Maxwell wiggled on his bed until he was even closer to the chair where Madame Genevieve sat. He was the picture of compliance. What might this ridiculous woman do with a child so eager to please?
“You need to gather all your happiest memories.”
Pearl looked from Max to Madame Genevieve. That was not what she expected.
The woman went on. “Of course, the most powerful memories would generally be those connected with the deceased. In a different situation, those recollections of your best times together would forge the strongest bonds. Since you didn’t ever have the opportunity to make such memories with your father, you must work doubly hard.
Consider your happiest times. Remember your best days.
Ask the house to help you. Take time to write the stories down.
Talk them over with your governess. She ought to do this exercise as well.
” Without missing a beat, Madame Genevieve turned to Pearl.
“Did you know your father while he was alive, dear?”
“What? Yes, of course I did.” Pearl felt herself spluttering in her surprise.
The smallest twitch appeared in the woman’s eye. She had just tricked Pearl into formally acknowledging her father was dead.
Not that it was a secret, but Pearl had no intention of sharing her personal information with a pretended medium.
Maxwell was already asking for paper and pencil. Sensing the opportunity for a dramatic exit, Madame Genevieve swept from the boy’s room. With her hand on the doorknob, she turned to Pearl.
“It’s a worthwhile exercise. For both of you. You need to see his joy. And you need to find your own.”
Did Pearl imagine the tone of the woman’s voice settling into a more normal cadence, or was she simply growing used to the wailing and moaning that underscored all of Madame Genevieve’s pronouncements?
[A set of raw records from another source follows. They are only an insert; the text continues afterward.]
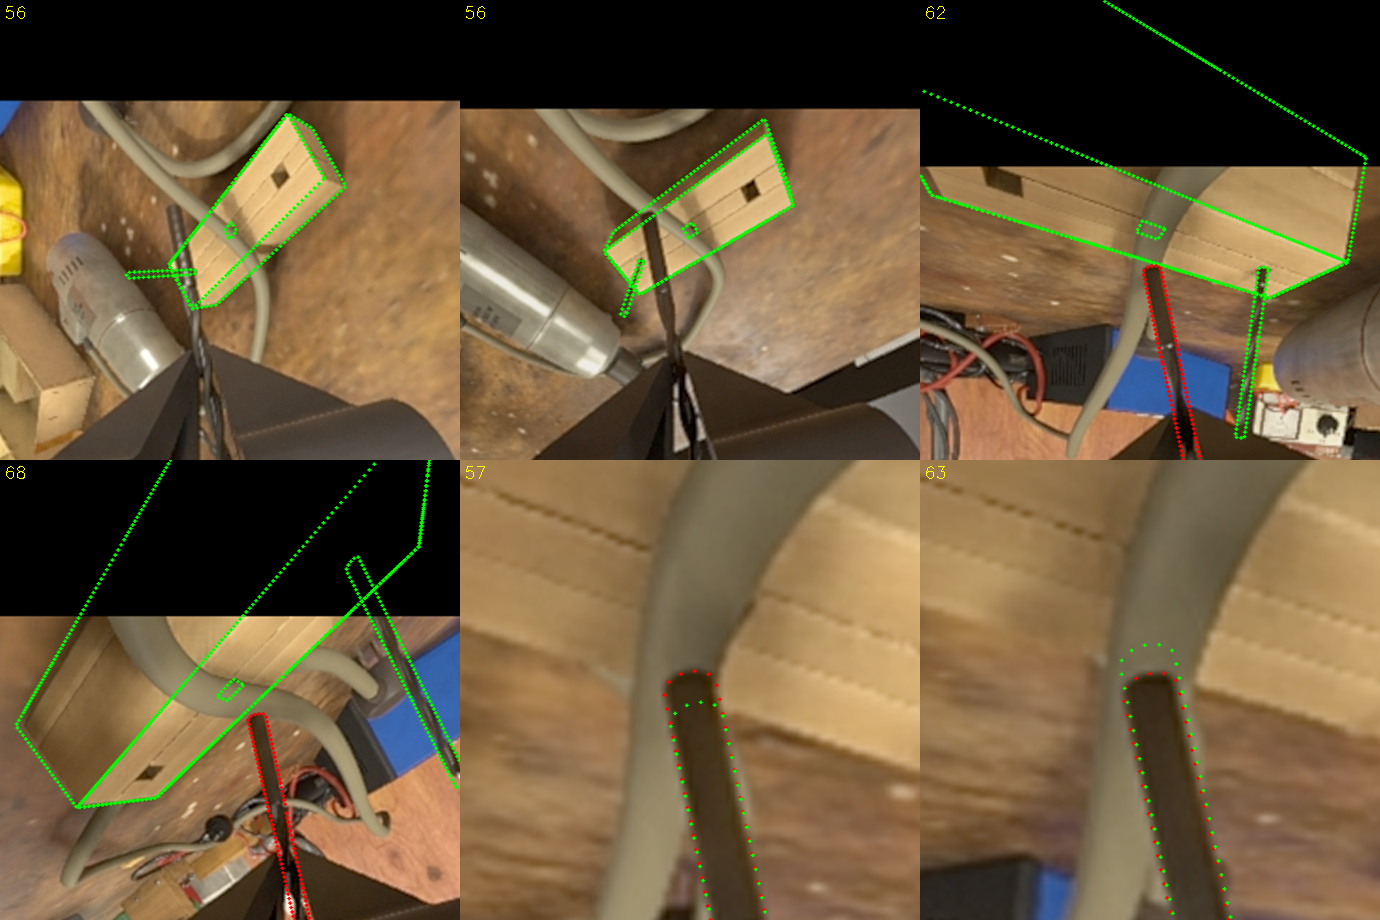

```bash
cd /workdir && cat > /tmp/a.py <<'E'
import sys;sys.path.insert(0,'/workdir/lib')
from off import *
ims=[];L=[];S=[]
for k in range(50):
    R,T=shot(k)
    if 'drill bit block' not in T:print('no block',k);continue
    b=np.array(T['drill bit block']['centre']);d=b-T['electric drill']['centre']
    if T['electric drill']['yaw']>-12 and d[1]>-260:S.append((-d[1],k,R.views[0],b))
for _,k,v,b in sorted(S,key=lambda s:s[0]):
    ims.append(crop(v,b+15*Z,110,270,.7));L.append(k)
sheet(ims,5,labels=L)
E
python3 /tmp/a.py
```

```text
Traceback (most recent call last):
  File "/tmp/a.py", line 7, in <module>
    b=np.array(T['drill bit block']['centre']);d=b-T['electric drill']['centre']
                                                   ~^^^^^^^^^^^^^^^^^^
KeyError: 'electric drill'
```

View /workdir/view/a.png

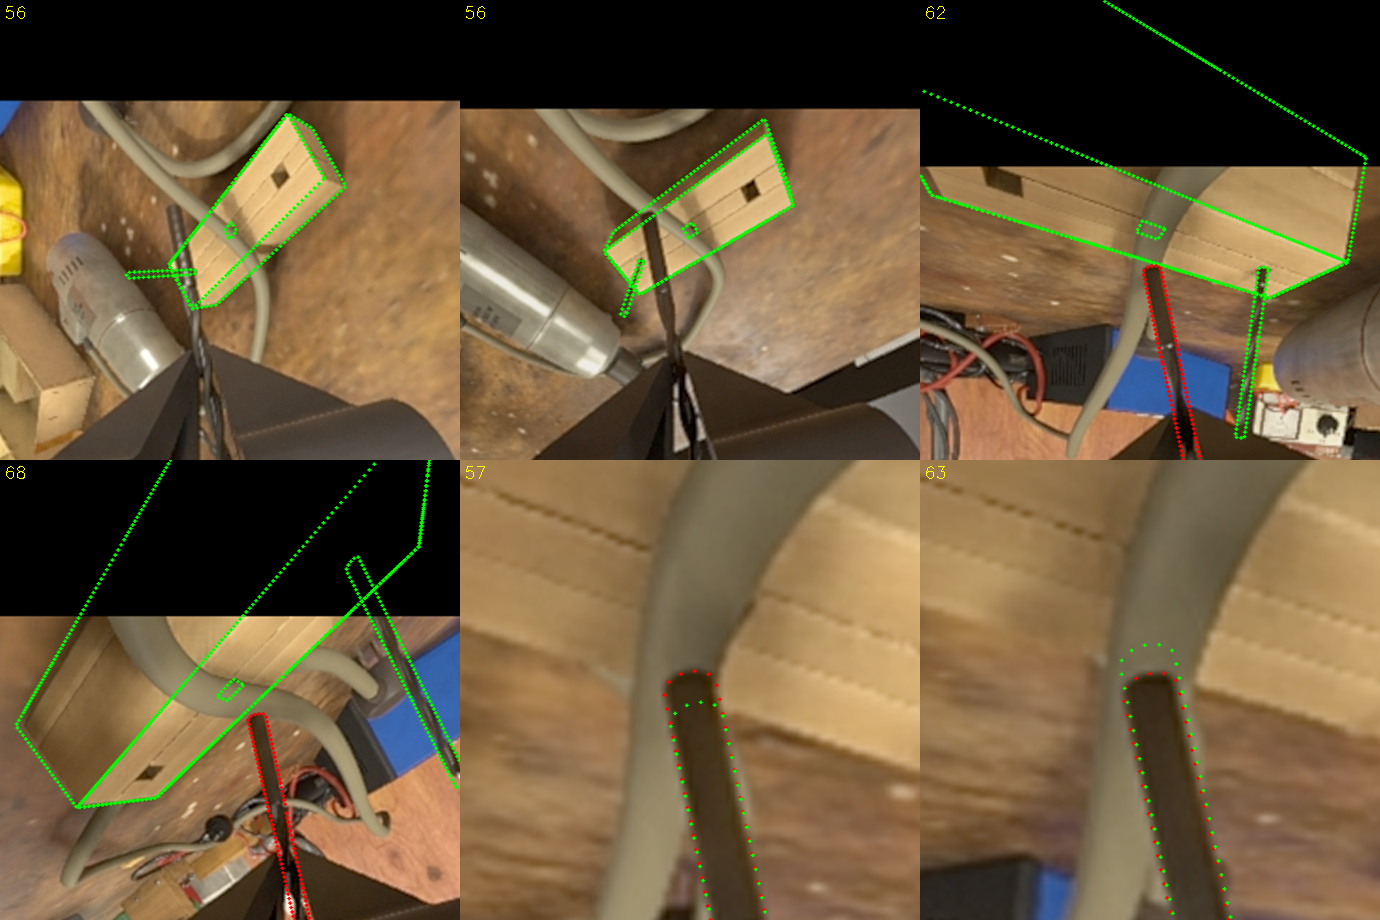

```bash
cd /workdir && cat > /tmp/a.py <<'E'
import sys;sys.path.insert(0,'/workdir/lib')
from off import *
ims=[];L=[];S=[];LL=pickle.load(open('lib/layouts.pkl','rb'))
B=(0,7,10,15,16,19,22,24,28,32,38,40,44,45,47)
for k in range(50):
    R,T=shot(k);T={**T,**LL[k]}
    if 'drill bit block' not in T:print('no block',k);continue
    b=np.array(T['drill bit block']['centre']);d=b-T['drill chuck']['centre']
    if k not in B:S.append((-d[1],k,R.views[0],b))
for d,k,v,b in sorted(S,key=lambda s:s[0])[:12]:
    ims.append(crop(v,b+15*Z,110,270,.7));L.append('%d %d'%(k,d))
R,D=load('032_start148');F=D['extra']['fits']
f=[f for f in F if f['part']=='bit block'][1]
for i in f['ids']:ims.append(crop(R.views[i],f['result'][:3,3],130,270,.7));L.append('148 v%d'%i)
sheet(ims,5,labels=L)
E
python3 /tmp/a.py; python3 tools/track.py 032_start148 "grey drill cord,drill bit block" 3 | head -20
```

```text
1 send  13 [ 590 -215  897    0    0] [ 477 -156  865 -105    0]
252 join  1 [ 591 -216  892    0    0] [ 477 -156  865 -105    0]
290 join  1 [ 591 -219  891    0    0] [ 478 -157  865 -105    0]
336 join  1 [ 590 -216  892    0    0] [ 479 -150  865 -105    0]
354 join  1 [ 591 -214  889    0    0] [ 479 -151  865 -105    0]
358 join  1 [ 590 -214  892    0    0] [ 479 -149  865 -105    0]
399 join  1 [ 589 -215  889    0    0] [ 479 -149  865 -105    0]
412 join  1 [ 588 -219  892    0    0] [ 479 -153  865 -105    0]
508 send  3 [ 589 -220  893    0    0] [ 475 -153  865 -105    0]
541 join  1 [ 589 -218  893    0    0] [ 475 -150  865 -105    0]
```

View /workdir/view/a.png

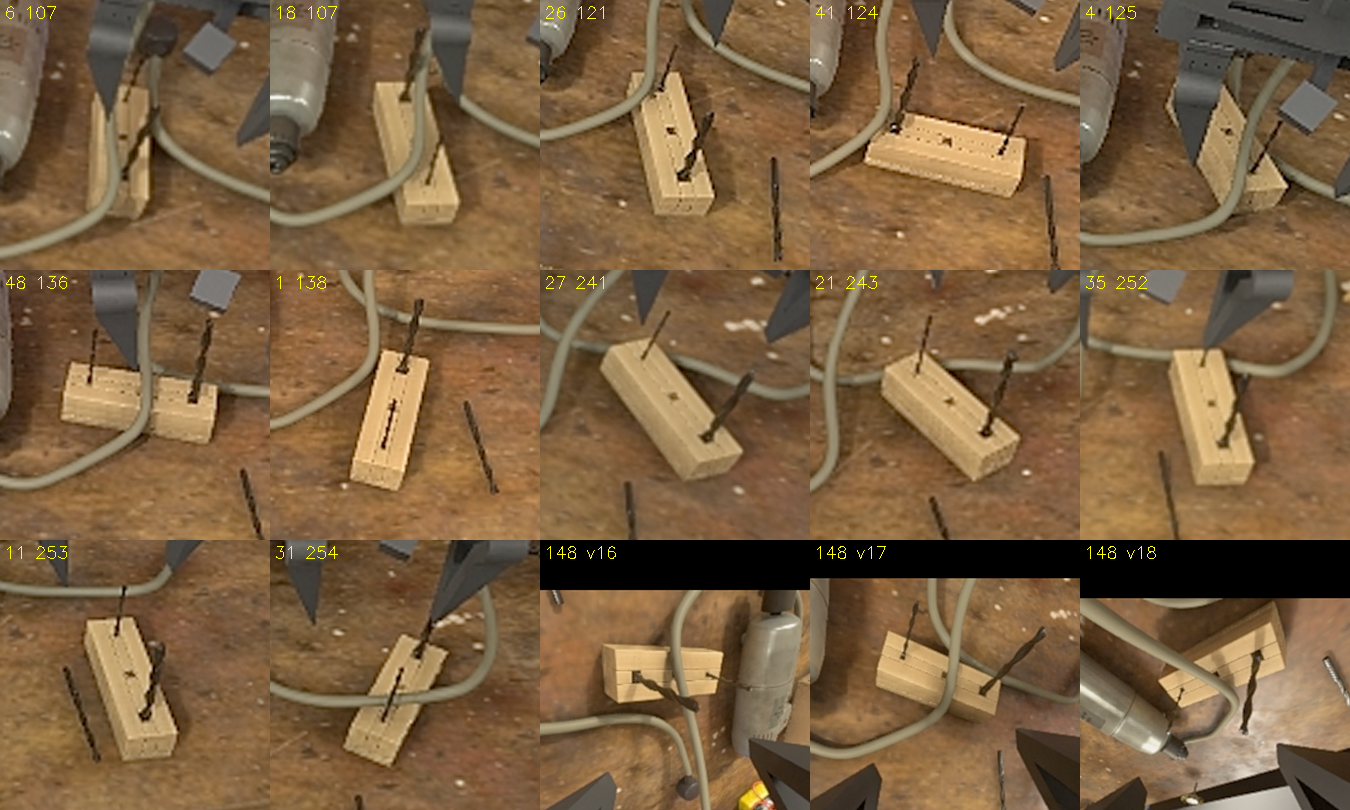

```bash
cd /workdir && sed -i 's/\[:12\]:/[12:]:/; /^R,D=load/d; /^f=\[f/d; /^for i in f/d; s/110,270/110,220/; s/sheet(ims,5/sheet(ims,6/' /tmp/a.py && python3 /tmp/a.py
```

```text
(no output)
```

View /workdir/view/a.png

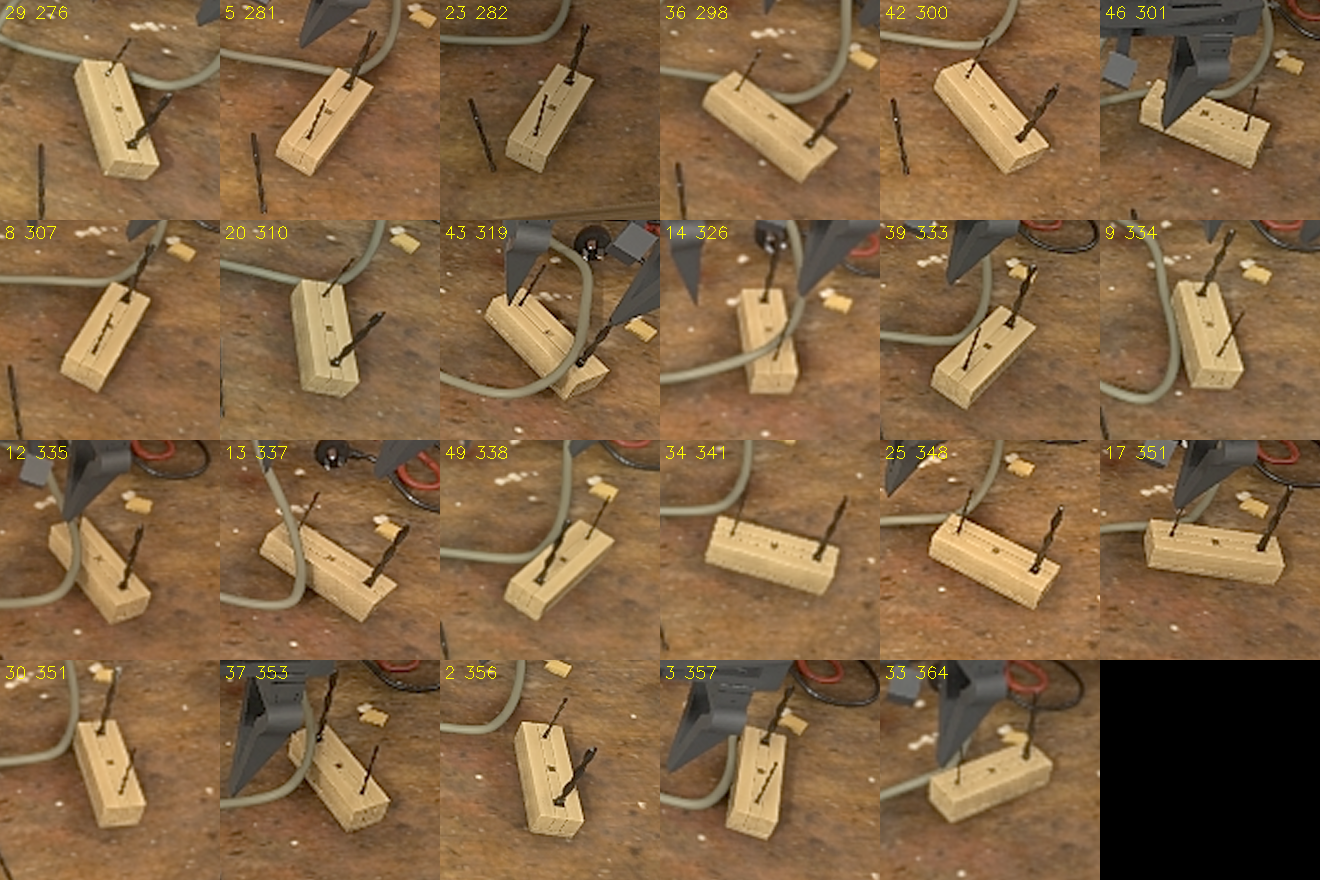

In any case, Pearl didn’t imagine the wink. Madame Genevieve was not a subtle woman, and Pearl couldn’t have missed that wink unless she was turned around completely.
She wanted to ask Madame Genevieve what she meant by her suggestion to ask the house , but the woman slipped out the door.
Max drew her attention back to him with a sweet demand. “Pearl, hurry. I have loads of ideas to write down. I don’t want to forget any of them.”